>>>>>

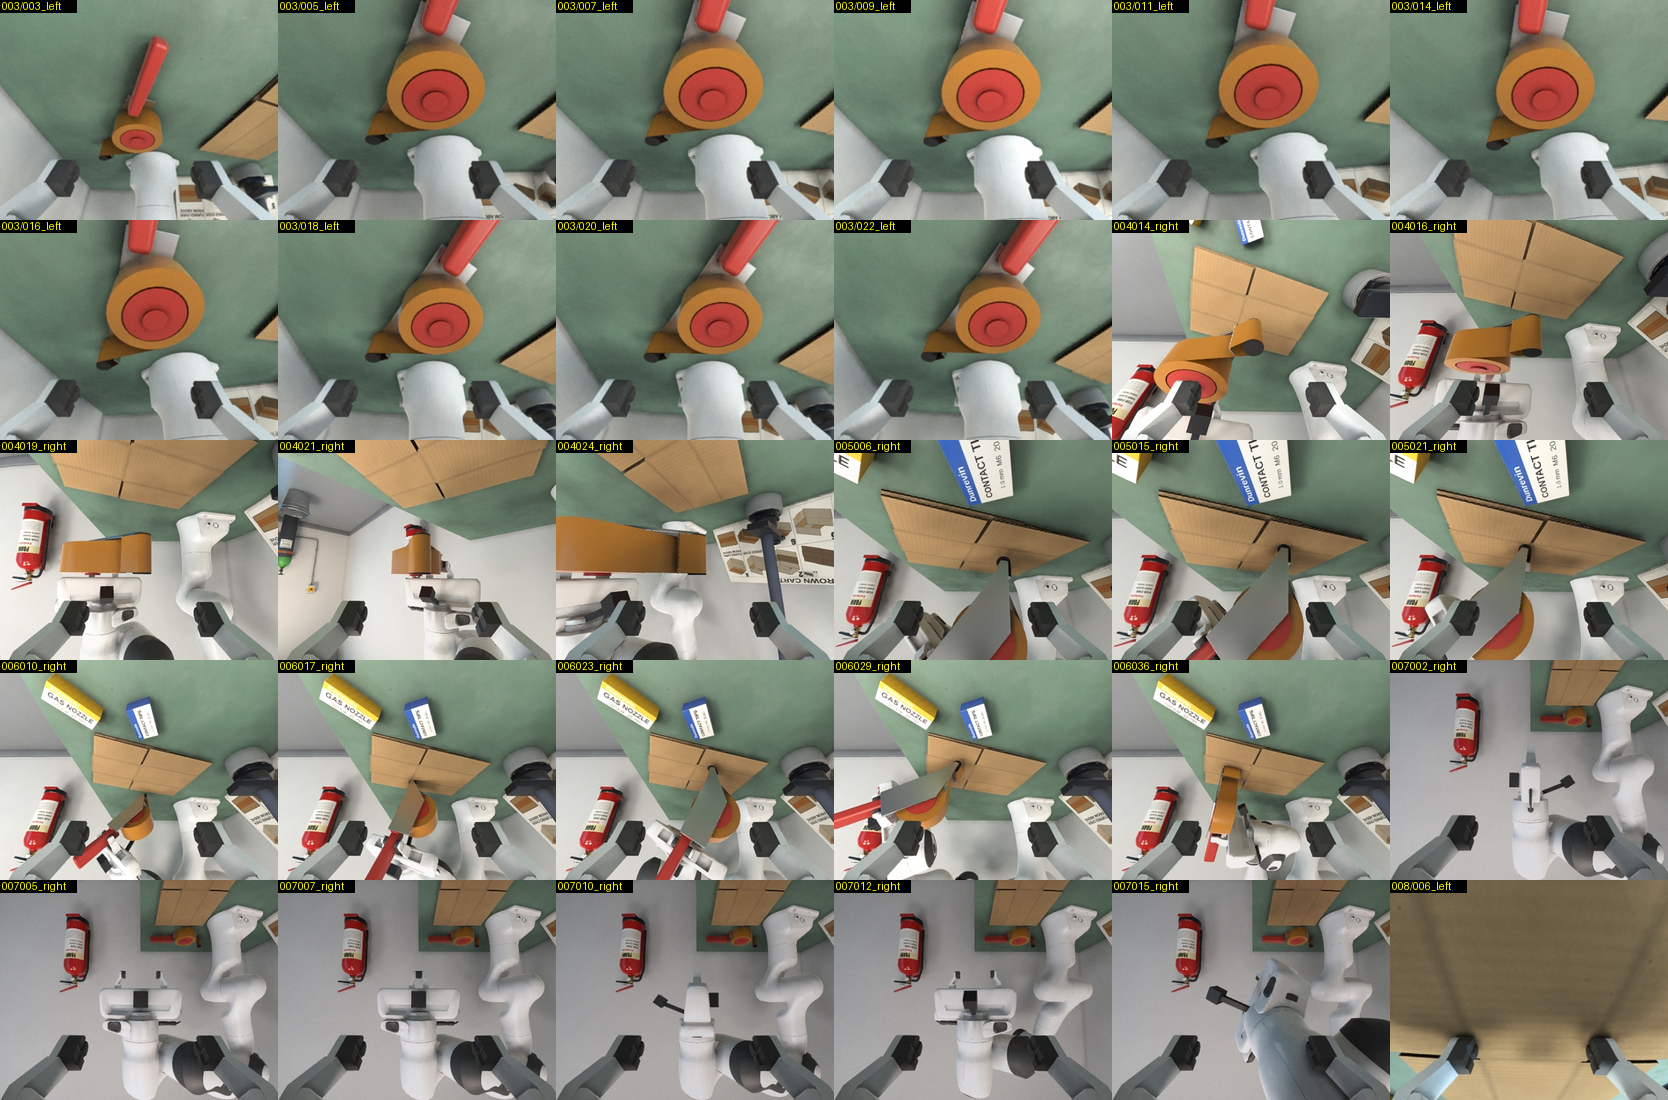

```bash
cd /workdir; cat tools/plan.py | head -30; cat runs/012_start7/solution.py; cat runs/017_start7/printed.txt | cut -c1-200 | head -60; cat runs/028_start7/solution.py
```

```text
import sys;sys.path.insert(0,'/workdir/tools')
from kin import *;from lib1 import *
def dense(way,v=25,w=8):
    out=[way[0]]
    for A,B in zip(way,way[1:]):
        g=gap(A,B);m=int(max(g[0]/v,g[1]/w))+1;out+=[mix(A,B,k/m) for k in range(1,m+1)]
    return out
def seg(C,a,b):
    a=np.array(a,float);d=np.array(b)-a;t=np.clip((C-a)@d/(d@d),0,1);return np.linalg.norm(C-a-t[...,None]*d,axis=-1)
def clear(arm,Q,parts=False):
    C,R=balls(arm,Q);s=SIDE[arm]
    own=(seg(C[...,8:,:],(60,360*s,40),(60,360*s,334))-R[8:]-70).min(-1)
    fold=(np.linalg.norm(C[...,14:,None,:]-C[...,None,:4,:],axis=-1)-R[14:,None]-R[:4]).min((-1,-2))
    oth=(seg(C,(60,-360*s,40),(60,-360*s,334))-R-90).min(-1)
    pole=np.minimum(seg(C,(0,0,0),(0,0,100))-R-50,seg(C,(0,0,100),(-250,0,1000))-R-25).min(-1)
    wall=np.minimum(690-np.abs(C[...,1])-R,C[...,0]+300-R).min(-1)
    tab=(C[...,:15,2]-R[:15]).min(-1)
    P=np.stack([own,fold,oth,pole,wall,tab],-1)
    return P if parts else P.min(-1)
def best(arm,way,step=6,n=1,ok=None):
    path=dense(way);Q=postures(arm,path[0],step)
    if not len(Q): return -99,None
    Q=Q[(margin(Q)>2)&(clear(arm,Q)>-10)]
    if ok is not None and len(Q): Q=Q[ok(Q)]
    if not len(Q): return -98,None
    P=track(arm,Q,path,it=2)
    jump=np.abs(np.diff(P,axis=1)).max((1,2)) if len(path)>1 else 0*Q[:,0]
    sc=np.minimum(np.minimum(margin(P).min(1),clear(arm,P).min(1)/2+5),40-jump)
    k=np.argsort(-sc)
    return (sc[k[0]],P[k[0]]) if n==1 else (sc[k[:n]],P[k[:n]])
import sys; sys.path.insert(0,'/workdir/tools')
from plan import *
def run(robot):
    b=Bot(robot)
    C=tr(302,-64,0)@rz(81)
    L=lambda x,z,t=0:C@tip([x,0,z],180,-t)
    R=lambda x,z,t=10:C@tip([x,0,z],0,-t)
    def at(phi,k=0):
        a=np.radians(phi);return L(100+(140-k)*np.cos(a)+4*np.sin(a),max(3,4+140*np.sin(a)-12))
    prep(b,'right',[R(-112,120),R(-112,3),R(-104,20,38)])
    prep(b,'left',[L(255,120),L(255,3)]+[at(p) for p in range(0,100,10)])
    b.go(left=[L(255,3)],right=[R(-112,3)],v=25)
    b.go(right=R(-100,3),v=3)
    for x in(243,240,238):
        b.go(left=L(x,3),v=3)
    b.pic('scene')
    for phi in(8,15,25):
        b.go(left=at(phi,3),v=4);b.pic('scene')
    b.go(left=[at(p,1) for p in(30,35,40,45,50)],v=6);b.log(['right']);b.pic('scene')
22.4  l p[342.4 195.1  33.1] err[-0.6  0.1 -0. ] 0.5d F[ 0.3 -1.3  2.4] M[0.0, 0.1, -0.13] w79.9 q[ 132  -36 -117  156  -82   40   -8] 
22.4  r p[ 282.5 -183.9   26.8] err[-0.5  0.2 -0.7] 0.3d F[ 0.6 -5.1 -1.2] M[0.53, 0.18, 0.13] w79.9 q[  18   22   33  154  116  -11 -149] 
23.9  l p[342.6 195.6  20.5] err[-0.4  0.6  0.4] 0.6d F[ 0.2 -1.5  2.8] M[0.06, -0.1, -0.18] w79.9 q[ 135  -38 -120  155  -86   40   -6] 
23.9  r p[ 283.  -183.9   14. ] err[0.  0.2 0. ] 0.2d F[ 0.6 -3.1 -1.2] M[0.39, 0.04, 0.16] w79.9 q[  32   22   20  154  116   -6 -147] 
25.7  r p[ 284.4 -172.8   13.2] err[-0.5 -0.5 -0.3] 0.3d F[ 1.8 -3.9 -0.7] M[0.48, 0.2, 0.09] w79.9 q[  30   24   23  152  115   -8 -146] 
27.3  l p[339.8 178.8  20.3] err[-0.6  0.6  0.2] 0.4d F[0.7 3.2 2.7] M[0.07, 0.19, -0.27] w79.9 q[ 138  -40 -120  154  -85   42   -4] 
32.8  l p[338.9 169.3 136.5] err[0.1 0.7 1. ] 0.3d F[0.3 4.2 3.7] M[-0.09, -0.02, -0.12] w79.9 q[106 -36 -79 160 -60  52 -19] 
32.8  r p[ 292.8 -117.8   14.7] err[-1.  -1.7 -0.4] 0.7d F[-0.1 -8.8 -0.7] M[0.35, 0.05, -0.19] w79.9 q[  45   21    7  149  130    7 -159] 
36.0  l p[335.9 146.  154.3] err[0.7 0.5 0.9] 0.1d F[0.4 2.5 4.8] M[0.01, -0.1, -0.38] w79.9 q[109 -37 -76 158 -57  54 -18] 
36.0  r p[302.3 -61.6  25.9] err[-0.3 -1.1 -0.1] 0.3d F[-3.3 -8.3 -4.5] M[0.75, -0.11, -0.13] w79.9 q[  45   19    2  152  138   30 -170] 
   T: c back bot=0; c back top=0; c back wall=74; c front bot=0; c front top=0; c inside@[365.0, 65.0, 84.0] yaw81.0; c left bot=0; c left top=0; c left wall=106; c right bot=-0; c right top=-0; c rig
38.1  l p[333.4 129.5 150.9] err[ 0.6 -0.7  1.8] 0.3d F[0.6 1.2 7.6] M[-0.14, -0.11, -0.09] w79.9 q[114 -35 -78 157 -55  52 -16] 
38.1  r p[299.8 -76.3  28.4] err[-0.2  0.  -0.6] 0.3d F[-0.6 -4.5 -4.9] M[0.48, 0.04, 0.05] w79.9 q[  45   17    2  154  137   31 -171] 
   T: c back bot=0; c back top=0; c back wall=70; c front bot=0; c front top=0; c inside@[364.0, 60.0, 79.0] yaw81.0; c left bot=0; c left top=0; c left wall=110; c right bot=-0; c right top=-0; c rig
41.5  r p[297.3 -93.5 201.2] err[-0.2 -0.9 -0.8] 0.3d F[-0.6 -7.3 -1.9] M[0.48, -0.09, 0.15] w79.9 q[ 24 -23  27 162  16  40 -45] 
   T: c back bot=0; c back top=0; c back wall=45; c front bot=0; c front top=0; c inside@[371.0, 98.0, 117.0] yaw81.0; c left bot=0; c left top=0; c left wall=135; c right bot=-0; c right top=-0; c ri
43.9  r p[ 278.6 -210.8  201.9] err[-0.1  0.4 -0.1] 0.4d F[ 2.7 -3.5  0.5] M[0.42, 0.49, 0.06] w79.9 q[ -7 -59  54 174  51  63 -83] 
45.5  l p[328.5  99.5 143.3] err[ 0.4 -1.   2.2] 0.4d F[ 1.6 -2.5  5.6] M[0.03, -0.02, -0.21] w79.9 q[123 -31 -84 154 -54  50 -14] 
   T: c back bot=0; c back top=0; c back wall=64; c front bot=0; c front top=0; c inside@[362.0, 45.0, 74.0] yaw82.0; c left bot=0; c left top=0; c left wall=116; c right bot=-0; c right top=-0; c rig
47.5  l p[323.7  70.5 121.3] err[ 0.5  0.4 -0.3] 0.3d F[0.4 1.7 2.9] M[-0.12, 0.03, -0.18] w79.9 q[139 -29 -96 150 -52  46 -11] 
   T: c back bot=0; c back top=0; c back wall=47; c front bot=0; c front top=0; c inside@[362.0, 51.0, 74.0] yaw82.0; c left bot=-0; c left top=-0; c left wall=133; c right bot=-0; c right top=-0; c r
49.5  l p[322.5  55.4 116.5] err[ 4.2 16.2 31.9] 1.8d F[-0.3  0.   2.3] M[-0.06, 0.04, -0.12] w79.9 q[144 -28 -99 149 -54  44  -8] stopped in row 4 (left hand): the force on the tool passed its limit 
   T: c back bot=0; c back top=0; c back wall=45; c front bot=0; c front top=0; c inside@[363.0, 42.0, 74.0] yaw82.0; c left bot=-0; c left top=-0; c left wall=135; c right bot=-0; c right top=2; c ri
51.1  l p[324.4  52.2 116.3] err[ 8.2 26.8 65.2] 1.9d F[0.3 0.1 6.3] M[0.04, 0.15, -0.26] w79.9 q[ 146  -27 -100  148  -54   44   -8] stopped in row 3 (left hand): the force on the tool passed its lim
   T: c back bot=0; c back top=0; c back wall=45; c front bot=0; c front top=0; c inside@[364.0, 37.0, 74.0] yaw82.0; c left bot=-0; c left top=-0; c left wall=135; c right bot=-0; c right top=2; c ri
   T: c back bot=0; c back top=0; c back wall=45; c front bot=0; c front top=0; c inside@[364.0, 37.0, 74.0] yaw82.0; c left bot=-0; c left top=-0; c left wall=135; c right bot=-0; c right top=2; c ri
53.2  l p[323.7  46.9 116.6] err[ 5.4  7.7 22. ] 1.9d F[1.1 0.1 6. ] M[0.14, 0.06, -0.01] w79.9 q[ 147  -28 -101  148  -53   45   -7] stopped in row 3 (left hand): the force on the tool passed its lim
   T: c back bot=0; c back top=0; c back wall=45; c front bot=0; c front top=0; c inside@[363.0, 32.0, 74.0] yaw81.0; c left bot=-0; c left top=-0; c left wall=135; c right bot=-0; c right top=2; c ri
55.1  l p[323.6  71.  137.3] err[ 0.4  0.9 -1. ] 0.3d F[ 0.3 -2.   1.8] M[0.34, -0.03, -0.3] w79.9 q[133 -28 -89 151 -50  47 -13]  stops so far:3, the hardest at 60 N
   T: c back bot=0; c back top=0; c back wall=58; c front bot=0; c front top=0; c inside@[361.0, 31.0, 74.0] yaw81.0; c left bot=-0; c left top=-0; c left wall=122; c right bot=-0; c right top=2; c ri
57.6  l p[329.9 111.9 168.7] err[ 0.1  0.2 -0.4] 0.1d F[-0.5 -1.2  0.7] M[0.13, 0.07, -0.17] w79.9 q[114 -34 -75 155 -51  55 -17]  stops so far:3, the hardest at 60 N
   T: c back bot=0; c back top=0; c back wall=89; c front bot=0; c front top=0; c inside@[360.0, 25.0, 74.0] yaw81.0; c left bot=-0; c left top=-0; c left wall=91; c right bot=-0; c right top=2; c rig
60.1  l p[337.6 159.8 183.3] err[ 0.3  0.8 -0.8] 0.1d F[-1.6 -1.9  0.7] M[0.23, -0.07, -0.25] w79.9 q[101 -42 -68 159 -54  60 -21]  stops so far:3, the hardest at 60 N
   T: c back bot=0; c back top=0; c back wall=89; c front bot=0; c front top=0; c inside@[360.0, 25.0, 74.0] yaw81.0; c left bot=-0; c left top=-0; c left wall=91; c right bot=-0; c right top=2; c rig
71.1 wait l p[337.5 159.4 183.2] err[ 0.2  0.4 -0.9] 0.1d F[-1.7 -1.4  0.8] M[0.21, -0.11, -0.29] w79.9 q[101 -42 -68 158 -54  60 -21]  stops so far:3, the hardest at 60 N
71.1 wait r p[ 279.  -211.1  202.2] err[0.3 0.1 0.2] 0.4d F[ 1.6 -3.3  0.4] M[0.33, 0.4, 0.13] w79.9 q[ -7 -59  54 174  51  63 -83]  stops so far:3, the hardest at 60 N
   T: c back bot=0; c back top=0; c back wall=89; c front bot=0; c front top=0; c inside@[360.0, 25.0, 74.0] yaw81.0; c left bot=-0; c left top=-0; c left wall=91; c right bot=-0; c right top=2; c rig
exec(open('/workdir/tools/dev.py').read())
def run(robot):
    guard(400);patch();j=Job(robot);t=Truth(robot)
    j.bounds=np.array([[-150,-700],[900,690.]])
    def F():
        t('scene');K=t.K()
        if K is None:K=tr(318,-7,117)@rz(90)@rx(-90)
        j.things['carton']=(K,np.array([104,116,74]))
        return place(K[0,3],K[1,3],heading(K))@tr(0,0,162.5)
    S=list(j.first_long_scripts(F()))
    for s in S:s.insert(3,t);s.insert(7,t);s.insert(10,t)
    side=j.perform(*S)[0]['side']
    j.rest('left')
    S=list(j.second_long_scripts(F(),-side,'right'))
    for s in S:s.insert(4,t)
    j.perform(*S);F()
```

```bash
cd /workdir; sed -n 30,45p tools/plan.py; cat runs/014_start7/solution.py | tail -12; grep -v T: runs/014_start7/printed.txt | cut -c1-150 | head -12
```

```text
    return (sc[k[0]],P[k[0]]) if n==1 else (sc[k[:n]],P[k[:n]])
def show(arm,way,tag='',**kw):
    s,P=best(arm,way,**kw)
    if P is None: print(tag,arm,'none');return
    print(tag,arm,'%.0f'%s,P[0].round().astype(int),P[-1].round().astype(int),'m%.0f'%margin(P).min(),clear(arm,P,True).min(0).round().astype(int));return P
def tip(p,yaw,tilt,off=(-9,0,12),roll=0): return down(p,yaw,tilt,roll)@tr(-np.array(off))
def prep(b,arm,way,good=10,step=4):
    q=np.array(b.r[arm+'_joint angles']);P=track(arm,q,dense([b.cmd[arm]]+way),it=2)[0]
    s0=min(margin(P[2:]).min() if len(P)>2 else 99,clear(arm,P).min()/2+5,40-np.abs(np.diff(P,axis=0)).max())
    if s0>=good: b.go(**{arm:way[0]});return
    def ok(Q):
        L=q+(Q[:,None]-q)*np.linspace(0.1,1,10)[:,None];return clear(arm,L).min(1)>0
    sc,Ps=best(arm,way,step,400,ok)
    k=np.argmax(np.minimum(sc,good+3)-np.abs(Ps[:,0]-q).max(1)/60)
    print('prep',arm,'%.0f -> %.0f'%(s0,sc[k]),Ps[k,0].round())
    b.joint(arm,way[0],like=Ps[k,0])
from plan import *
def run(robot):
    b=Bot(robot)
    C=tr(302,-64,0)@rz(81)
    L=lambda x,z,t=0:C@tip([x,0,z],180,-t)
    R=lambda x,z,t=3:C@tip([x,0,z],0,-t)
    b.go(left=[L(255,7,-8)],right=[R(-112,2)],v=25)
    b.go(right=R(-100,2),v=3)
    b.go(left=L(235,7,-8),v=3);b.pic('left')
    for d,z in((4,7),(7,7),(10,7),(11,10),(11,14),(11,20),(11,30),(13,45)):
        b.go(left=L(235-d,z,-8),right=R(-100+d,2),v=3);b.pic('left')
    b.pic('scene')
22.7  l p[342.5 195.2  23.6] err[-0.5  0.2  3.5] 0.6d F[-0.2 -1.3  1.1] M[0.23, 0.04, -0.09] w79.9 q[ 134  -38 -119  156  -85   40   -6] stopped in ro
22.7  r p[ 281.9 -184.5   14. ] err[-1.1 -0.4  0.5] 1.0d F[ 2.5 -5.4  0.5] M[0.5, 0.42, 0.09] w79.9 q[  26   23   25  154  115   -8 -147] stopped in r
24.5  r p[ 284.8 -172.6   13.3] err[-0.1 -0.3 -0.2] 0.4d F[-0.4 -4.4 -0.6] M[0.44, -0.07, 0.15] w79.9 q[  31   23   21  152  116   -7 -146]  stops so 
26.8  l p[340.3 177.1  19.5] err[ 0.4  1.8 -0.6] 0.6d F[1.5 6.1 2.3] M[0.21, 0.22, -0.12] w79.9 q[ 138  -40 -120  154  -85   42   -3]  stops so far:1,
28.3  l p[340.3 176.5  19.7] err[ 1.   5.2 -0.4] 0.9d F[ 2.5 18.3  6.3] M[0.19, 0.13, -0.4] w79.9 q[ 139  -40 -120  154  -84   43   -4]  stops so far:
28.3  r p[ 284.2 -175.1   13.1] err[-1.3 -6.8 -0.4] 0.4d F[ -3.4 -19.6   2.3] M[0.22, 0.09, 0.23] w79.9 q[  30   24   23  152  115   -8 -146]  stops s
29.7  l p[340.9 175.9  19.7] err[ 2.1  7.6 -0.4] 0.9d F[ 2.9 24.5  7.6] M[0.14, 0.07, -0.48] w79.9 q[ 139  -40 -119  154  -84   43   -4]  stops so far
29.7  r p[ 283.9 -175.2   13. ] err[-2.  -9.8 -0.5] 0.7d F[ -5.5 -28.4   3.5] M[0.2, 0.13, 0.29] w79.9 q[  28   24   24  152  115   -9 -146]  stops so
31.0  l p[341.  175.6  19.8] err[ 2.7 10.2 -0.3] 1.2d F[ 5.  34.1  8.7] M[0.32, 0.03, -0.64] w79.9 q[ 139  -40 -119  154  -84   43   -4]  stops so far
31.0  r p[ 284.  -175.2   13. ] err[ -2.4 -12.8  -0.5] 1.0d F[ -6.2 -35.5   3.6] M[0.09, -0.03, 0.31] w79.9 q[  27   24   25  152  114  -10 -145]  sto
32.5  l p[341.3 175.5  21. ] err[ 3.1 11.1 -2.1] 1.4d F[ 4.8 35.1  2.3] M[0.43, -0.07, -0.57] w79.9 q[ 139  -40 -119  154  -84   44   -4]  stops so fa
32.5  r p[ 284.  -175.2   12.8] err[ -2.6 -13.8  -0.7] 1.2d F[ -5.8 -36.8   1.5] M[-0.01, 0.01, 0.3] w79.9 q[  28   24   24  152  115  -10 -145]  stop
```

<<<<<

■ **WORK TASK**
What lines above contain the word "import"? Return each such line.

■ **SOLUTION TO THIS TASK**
import sys;sys.path.insert(0,'/workdir/tools')
from kin import *;from lib1 import *
import sys; sys.path.insert(0,'/workdir/tools')
from plan import *
from plan import *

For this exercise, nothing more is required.